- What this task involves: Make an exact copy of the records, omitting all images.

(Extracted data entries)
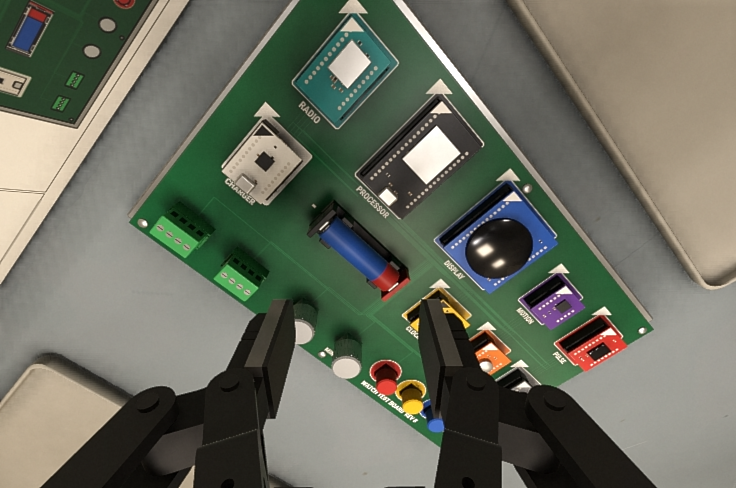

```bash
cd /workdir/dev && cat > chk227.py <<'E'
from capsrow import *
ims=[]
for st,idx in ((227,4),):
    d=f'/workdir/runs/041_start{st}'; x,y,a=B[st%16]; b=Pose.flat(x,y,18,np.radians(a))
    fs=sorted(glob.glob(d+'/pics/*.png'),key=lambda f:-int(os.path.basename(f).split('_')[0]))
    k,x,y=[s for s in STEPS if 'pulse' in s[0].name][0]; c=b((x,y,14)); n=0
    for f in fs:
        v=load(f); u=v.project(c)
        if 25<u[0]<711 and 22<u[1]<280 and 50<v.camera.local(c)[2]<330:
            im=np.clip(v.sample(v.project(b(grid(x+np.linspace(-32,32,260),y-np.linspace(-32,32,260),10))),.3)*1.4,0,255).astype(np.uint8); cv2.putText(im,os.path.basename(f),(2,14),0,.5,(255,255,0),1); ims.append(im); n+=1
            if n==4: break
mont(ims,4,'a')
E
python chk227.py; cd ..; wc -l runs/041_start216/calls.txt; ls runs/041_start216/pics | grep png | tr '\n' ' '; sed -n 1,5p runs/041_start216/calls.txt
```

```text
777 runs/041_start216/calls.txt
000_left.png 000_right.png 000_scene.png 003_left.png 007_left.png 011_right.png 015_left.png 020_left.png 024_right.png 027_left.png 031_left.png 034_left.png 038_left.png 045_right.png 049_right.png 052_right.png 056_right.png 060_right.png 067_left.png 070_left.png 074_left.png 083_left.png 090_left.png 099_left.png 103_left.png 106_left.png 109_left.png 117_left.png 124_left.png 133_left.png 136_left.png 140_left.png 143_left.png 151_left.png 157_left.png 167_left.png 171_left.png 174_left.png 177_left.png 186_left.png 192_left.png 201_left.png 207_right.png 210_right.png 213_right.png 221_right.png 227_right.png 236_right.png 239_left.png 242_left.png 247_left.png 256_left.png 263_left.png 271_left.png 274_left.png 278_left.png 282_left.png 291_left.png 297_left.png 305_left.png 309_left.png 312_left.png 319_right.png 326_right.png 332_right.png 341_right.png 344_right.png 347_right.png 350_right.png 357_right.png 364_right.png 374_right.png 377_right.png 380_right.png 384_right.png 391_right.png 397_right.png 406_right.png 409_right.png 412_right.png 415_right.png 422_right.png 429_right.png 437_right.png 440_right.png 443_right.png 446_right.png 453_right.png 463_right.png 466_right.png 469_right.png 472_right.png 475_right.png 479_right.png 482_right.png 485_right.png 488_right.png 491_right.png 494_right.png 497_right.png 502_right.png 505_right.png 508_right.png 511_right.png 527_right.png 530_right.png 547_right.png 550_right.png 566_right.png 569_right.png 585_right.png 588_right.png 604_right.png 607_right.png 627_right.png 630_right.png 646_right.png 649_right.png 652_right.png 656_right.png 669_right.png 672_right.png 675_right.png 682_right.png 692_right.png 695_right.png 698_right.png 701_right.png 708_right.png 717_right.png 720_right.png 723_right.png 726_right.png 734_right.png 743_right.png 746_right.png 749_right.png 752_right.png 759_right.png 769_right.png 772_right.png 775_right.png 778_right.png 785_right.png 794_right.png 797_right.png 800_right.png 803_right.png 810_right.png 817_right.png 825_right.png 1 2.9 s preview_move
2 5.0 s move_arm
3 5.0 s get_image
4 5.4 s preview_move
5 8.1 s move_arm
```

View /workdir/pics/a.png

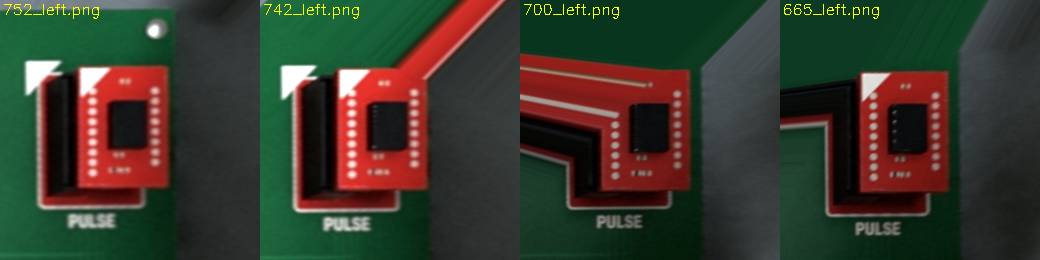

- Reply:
```bash
cd /workdir/dev && cat > chk227.py <<'E'
from capsrow import *
ims=[]
for st,idx in ((227,4),):
    d=f'/workdir/runs/041_start{st}'; x,y,a=B[st%16]; b=Pose.flat(x,y,18,np.radians(a))
    fs=sorted(glob.glob(d+'/pics/*.png'),key=lambda f:-int(os.path.basename(f).split('_')[0]))
    k,x,y=[s for s in STEPS if 'pulse' in s[0].name][0]; c=b((x,y,14)); n=0
    for f in fs:
        v=load(f); u=v.project(c)
        if 25<u[0]<711 and 22<u[1]<280 and 50<v.camera.local(c)[2]<330:
            im=np.clip(v.sample(v.project(b(grid(x+np.linspace(-32,32,260),y-np.linspace(-32,32,260),10))),.3)*1.4,0,255).astype(np.uint8); cv2.putText(im,os.path.basename(f),(2,14),0,.5,(255,255,0),1); ims.append(im); n+=1
            if n==4: break
mont(ims,4,'a')
E
python chk227.py; cd ..; wc -l runs/041_start216/calls.txt; ls runs/041_start216/pics | grep png | tr '\n' ' '; sed -n 1,5p runs/041_start216/calls.txt
```

```text
777 runs/041_start216/calls.txt
000_left.png 000_right.png 000_scene.png 003_left.png 007_left.png 011_right.png 015_left.png 020_left.png 024_right.png 027_left.png 031_left.png 034_left.png 038_left.png 045_right.png 049_right.png 052_right.png 056_right.png 060_right.png 067_left.png 070_left.png 074_left.png 083_left.png 090_left.png 099_left.png 103_left.png 106_left.png 109_left.png 117_left.png 124_left.png 133_left.png 136_left.png 140_left.png 143_left.png 151_left.png 157_left.png 167_left.png 171_left.png 174_left.png 177_left.png 186_left.png 192_left.png 201_left.png 207_right.png 210_right.png 213_right.png 221_right.png 227_right.png 236_right.png 239_left.png 242_left.png 247_left.png 256_left.png 263_left.png 271_left.png 274_left.png 278_left.png 282_left.png 291_left.png 297_left.png 305_left.png 309_left.png 312_left.png 319_right.png 326_right.png 332_right.png 341_right.png 344_right.png 347_right.png 350_right.png 357_right.png 364_right.png 374_right.png 377_right.png 380_right.png 384_right.png 391_right.png 397_right.png 406_right.png 409_right.png 412_right.png 415_right.png 422_right.png 429_right.png 437_right.png 440_right.png 443_right.png 446_right.png 453_right.png 463_right.png 466_right.png 469_right.png 472_right.png 475_right.png 479_right.png 482_right.png 485_right.png 488_right.png 491_right.png 494_right.png 497_right.png 502_right.png 505_right.png 508_right.png 511_right.png 527_right.png 530_right.png 547_right.png 550_right.png 566_right.png 569_right.png 585_right.png 588_right.png 604_right.png 607_right.png 627_right.png 630_right.png 646_right.png 649_right.png 652_right.png 656_right.png 669_right.png 672_right.png 675_right.png 682_right.png 692_right.png 695_right.png 698_right.png 701_right.png 708_right.png 717_right.png 720_right.png 723_right.png 726_right.png 734_right.png 743_right.png 746_right.png 749_right.png 752_right.png 759_right.png 769_right.png 772_right.png 775_right.png 778_right.png 785_right.png 794_right.png 797_right.png 800_right.png 803_right.png 810_right.png 817_right.png 825_right.png 1 2.9 s preview_move
2 5.0 s move_arm
3 5.0 s get_image
4 5.4 s preview_move
5 8.1 s move_arm
```

View /workdir/pics/a.png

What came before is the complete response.